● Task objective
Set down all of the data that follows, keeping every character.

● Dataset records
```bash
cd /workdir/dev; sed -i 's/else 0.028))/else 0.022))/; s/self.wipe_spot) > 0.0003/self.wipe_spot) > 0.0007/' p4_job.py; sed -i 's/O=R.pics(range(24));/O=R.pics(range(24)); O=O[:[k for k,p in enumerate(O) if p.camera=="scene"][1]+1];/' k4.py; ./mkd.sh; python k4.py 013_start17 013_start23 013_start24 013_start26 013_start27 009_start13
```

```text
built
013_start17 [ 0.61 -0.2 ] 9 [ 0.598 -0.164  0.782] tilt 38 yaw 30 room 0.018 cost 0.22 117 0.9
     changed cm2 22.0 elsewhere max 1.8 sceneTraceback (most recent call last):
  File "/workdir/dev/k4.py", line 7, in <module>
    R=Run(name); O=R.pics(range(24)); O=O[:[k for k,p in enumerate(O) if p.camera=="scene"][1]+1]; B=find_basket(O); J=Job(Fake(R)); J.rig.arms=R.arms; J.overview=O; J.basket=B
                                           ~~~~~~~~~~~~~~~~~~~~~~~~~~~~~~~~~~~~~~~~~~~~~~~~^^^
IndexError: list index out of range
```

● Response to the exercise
```bash
cd /workdir/dev; sed -i 's/else 0.028))/else 0.022))/; s/self.wipe_spot) > 0.0003/self.wipe_spot) > 0.0007/' p4_job.py; sed -i 's/O=R.pics(range(24));/O=R.pics(range(24)); O=O[:[k for k,p in enumerate(O) if p.camera=="scene"][1]+1];/' k4.py; ./mkd.sh; python k4.py 013_start17 013_start23 013_start24 013_start26 013_start27 009_start13
```

```text
built
013_start17 [ 0.61 -0.2 ] 9 [ 0.598 -0.164  0.782] tilt 38 yaw 30 room 0.018 cost 0.22 117 0.9
     changed cm2 22.0 elsewhere max 1.8 sceneTraceback (most recent call last):
  File "/workdir/dev/k4.py", line 7, in <module>
    R=Run(name); O=R.pics(range(24)); O=O[:[k for k,p in enumerate(O) if p.camera=="scene"][1]+1]; B=find_basket(O); J=Job(Fake(R)); J.rig.arms=R.arms; J.overview=O; J.basket=B
                                           ~~~~~~~~~~~~~~~~~~~~~~~~~~~~~~~~~~~~~~~~~~~~~~~~^^^
IndexError: list index out of range
```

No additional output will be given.